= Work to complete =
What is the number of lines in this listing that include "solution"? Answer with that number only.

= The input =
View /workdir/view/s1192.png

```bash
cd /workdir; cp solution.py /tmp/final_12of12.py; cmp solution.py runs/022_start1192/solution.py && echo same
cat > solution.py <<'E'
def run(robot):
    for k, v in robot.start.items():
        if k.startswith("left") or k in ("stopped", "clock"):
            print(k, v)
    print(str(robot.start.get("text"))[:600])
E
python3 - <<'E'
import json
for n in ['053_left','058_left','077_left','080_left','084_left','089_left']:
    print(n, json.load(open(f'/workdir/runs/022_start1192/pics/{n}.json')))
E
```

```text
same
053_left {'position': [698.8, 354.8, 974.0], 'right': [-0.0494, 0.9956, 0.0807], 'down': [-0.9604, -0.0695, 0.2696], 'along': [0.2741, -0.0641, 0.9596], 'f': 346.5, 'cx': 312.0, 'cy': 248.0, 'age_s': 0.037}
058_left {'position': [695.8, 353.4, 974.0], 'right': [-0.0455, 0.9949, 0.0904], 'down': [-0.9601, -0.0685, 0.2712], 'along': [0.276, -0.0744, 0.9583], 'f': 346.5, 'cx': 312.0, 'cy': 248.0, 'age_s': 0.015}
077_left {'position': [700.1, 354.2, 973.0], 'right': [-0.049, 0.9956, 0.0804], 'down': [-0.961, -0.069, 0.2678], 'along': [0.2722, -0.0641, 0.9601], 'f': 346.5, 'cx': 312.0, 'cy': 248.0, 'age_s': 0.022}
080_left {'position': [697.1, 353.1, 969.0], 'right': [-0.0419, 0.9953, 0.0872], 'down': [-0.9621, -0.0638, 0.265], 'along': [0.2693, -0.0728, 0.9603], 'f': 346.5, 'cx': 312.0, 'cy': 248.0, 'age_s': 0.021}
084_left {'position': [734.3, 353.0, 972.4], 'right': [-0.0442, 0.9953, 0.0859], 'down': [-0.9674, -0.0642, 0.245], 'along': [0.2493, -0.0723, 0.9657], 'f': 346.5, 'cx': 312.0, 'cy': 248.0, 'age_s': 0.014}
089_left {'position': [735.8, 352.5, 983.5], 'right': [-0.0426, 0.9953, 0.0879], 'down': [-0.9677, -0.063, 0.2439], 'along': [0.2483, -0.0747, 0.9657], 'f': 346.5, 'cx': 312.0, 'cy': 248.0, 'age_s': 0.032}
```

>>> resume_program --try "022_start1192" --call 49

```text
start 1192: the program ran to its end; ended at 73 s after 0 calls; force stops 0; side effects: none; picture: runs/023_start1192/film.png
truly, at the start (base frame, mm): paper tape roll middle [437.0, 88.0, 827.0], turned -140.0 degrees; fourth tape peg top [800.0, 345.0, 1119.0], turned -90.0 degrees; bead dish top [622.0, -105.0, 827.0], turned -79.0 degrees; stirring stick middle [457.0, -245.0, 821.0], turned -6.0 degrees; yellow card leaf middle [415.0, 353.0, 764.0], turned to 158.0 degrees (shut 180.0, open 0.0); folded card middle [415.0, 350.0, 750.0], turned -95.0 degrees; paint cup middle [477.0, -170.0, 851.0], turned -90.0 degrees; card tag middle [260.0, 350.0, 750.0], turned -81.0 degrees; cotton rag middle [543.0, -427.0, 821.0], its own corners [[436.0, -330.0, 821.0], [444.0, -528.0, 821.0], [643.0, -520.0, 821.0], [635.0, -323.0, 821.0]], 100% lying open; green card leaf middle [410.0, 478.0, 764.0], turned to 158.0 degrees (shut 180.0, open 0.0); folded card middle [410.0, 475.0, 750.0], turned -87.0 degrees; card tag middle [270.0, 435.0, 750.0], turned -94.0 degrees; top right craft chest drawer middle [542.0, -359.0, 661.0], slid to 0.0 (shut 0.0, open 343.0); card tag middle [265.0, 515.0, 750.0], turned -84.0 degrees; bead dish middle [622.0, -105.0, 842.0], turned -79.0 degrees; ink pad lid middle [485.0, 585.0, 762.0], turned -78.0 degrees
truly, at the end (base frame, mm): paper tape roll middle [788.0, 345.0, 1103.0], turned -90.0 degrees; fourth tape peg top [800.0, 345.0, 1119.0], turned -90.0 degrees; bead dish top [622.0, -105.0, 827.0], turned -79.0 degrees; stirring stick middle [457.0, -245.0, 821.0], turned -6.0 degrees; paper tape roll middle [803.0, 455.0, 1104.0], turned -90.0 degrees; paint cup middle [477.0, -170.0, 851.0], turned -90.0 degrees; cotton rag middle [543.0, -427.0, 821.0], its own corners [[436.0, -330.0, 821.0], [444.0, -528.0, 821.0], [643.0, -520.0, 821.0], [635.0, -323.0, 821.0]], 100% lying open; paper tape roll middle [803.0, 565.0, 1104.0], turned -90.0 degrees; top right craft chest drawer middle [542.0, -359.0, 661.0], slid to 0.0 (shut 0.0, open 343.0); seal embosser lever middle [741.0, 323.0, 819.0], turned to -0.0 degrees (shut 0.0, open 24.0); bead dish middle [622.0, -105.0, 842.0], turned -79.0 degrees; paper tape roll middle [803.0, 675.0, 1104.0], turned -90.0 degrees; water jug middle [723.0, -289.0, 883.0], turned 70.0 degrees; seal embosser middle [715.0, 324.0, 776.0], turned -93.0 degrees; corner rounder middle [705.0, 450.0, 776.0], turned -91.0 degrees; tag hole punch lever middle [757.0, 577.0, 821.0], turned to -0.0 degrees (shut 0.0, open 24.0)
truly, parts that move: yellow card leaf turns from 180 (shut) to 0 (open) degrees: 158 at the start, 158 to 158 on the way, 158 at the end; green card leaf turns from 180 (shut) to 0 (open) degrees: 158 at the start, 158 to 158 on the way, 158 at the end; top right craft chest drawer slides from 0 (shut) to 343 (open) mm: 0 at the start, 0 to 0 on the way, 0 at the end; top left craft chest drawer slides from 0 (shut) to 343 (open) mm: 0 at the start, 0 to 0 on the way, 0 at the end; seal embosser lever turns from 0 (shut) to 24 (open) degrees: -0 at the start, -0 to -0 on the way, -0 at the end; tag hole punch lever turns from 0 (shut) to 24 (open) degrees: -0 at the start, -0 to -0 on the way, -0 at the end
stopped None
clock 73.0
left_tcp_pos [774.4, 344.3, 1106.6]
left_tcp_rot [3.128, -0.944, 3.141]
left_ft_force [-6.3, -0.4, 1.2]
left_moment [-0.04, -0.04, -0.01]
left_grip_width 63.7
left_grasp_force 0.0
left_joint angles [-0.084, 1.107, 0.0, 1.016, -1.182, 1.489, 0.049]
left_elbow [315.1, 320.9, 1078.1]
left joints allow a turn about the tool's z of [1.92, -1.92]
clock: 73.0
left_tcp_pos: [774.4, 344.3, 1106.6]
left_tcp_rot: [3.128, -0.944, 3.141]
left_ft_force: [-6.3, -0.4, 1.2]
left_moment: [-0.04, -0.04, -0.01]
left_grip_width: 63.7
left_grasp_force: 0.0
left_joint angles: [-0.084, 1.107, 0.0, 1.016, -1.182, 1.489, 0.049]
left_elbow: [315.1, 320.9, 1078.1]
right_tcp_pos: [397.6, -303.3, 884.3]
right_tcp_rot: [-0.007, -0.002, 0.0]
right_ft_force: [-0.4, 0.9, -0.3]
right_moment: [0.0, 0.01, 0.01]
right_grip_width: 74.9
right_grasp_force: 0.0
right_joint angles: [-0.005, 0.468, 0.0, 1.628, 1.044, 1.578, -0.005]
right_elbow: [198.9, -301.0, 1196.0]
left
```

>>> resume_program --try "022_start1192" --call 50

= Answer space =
2